Theorem: The nature of the roots of the quadratic equation $ax^2 + bx + c = 0$ is determined by the discriminant $D = b^2 – 4ac$ as follows: If $D > 0$, there are two distinct real roots; if $D = 0$, there are two real and equal roots; if $D < 0$, there are no real roots.

Proof:

The quadratic formula provides the solutions (roots) of a quadratic equation:

$$x = \frac{-b \pm \sqrt{b^2 – 4ac}}{2a}$$

Observe the term inside the square root: $b^2 – 4ac$. This is the discriminant, $D$.

• If $D > 0$, then $\sqrt{D}$ is a positive real number. Therefore, there are two distinct real solutions, one obtained by adding $\sqrt{D}$ to $-b$ and the other by subtracting $\sqrt{D}$ from $-b$.
• If $D = 0$, then $\sqrt{D} = 0$. Therefore, the quadratic formula simplifies to $x = \frac{-b}{2a}$, which gives a single real solution (or two equal real roots).
• If $D < 0$, then $\sqrt{D}$ is the square root of a negative number. This results in complex numbers, meaning there are no real roots. The solutions are complex conjugates.

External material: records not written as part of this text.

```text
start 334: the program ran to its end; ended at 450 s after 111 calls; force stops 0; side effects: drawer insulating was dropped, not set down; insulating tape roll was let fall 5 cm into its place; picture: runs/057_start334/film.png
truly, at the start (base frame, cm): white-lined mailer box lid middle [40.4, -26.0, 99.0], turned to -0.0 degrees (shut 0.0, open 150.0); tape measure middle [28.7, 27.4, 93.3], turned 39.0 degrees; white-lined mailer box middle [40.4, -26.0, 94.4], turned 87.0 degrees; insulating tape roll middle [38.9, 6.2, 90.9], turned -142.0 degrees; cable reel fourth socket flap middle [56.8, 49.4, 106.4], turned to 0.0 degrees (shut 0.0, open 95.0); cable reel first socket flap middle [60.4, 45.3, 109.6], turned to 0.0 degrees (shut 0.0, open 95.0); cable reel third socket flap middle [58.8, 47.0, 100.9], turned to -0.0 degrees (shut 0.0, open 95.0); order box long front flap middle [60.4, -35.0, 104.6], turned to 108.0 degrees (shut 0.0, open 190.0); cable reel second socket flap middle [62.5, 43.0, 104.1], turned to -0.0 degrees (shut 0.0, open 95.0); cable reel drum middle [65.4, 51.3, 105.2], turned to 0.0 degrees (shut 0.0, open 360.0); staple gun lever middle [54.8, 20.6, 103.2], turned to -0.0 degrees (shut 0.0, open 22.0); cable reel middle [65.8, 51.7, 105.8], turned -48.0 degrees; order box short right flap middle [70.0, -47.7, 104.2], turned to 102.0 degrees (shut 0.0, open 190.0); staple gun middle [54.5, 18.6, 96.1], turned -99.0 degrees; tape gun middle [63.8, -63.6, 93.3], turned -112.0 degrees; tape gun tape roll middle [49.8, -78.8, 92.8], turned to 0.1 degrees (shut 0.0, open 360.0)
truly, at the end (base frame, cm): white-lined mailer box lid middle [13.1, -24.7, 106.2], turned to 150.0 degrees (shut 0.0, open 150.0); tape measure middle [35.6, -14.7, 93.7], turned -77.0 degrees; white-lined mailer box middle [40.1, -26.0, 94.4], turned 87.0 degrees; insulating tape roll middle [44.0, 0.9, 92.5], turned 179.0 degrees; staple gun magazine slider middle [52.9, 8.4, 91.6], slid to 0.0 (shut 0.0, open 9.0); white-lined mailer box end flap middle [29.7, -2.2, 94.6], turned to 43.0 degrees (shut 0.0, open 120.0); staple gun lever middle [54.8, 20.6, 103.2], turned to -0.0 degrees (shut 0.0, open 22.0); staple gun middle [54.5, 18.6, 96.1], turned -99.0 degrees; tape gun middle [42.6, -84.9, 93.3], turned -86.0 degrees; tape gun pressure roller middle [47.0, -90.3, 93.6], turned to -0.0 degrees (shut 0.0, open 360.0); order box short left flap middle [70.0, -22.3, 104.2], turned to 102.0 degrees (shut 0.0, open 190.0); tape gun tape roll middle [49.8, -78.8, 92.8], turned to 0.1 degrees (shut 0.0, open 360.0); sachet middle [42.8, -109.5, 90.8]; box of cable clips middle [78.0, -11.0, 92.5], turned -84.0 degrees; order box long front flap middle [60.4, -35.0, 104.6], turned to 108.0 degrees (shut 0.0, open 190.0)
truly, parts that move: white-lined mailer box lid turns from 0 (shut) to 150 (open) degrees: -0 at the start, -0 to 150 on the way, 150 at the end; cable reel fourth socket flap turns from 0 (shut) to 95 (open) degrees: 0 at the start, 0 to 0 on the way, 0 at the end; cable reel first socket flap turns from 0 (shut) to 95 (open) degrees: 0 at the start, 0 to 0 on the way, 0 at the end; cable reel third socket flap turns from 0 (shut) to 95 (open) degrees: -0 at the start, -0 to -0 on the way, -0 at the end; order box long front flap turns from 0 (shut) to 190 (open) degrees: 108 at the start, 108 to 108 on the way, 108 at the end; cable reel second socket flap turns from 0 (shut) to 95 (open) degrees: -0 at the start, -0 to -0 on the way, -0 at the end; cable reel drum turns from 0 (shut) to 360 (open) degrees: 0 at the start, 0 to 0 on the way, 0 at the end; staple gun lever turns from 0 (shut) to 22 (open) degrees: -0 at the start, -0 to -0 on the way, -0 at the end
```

Common mistakes by students

• Incorrectly calculating the discriminant: Students often make errors in the arithmetic when calculating $b^2 – 4ac$. Be very careful with signs and order of operations.
• Forgetting the role of ‘a’: Students sometimes forget to include the ‘a’ value (the coefficient of $x^2$) in the calculation of the discriminant.
• Misinterpreting the discriminant: Students sometimes incorrectly associate the value of D with the roots. Remember, D tells us about the nature of the roots (real, equal, not real), not the roots themselves (unless D=0).
• Not recognizing the need to rewrite the equation: Students might attempt to calculate the discriminant before properly rearranging the quadratic equation to the standard form $ax^2 + bx + c = 0$.

Real Life Application

The concept of the nature of roots can be applied in various real-life scenarios, particularly when modeling situations that involve quadratic relationships. For example:

• Projectile Motion: When analyzing the trajectory of a ball thrown in the air, the discriminant can determine whether the ball hits the ground (real roots) or if the mathematical model (perhaps an oversimplification) leads to an unrealistic result (no real roots).
• Optimization Problems: Finding the maximum or minimum value of a quadratic function, such as maximizing profit in a business, uses techniques related to quadratic equations and, implicitly, the discriminant to see when the maximum profit actually occurs.
• Engineering and Design: In civil engineering (e.g., bridge design), or any construction projects that require quadratic curves, the discriminant helps to ensure that certain parameters are achievable in the real world.

Fun Fact

The discriminant can be used to find perfect square trinomials. A perfect square trinomial is a trinomial that can be factored into $(ax + b)^2$ or $(ax – b)^2$. The discriminant of a perfect square trinomial will always be equal to zero! For example, $x^2 + 6x + 9$ factors to $(x + 3)^2$ and its discriminant is $(6)^2 – 4(1)(9) = 36 – 36 = 0$.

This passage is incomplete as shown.